Weigh the saucepan again, deducting the number you wrote down earlier to find the weight of peel and juice. Personally I find it easier and less messy than trying to measure the amount you have. Add that amount of jam sugar to the pan.

Bring gently to the boil, ensuring that the sugar is all dissolved, then boil rapidly for about 30 minutes, until it reaches 106C on a jam thermometer, then test for a set. Don't leave it alone, you'd be amazed how high jam can boil up, even in a massive saucepan.

Once it has gelled nicely, allow to sit for 10 minutes, then stir in the cointreau and pot into sterilised jars and seal.


9 comments:

Joanne said...

I've never heard of calamondins!! The marmalade sounds lovely though!

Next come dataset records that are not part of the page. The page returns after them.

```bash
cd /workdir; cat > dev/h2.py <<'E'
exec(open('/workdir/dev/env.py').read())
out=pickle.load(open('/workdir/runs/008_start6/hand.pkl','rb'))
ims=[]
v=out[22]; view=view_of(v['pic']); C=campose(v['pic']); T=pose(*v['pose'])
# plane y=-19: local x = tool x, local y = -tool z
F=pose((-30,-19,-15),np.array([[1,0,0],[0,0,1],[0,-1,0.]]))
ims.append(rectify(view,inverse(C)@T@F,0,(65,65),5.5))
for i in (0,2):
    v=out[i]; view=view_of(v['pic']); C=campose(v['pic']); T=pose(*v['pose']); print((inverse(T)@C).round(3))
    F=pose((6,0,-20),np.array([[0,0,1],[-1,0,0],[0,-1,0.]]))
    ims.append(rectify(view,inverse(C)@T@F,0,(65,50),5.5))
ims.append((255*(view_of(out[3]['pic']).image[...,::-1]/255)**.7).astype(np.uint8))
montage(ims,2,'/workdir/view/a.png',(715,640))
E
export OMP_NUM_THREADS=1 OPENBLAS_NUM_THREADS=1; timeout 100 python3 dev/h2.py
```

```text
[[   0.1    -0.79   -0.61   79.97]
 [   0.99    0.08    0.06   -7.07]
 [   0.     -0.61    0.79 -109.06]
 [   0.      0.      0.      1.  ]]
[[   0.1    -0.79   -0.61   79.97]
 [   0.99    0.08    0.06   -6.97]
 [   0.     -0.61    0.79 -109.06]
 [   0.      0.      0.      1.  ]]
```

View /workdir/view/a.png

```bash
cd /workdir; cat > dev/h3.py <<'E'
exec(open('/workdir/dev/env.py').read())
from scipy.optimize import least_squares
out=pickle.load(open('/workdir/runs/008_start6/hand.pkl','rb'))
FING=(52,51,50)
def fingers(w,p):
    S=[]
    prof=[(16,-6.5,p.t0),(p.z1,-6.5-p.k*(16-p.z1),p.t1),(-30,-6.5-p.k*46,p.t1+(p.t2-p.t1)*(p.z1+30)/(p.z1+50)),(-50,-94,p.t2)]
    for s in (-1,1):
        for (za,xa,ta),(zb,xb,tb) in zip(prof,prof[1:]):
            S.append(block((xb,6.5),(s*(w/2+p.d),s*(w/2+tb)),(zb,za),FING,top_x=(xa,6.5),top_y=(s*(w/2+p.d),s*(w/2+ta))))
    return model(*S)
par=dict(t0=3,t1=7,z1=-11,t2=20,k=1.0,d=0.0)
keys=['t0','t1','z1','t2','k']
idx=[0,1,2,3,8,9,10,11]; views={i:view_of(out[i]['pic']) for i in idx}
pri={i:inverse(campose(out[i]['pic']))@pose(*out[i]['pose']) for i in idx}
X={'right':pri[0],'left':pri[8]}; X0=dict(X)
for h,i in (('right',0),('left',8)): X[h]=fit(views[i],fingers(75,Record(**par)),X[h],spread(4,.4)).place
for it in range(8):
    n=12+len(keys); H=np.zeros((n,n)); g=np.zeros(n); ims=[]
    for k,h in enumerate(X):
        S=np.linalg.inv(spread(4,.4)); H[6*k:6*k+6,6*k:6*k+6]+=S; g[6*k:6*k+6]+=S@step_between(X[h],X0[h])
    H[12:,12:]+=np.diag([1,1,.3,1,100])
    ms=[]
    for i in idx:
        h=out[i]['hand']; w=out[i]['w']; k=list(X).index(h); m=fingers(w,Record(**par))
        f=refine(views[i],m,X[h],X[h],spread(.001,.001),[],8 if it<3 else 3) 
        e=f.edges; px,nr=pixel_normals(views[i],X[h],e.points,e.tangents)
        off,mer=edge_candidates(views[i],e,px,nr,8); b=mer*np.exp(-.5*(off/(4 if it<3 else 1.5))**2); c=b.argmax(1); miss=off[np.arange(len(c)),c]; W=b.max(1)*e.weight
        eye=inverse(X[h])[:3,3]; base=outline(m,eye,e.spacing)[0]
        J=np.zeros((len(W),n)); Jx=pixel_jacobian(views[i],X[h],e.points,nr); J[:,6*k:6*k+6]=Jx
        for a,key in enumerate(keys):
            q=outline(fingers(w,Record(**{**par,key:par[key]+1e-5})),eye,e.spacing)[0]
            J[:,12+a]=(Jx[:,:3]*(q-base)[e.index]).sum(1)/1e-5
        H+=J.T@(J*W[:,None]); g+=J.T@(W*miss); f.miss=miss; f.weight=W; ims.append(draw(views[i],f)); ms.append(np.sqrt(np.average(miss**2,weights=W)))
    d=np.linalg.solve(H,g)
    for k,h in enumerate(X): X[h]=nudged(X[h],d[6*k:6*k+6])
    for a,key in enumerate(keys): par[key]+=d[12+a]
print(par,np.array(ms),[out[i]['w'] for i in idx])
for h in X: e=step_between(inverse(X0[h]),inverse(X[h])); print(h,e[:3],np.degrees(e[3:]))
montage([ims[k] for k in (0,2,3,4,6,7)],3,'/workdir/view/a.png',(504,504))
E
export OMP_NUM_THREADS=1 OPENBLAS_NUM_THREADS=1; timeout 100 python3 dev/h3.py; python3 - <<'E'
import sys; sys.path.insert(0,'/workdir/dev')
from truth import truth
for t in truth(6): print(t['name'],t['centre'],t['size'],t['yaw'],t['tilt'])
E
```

leaf (the indolent cook) said...

This looks great! It's difficult to find calamondin here in the markets. How lovely that you have a bonsai!

Rachel said...

A very inspirational post! How does one obtain a calamondin plant? Did you grow it from seed?

Alicia Foodycat said...

Joanne - apparently they are pretty common in Florida!

Leafy - we have loads of bonsai. It's Paul's thing!

Rachel - thank you! We didn't grow it from seed, the nurseries over here always seem to have them in the indoor plants section!

wildtomato said...

What a beautiful marmalade! I love the little jars with the cloth tops. My mom used to present jams that way.

Angie Schneider said...

Your calamondin jam looks so perfectly gelled and fantastic, Alicia.

Alicia Foodycat said...

Wildtomato - the lid covers are actually printed paper. They were in a labelling kit I was given for Christmas.

Angie - it is so good! I'm having bread and marmalade for breakfast.

grace said...

you are SO savvy! i love that you have so many projects going on! i hope i can have my very own fruit-bearing shrubs and/or trees someday. :)

tamarindandthyme said...

I am totally getting a calamondin tree when I move.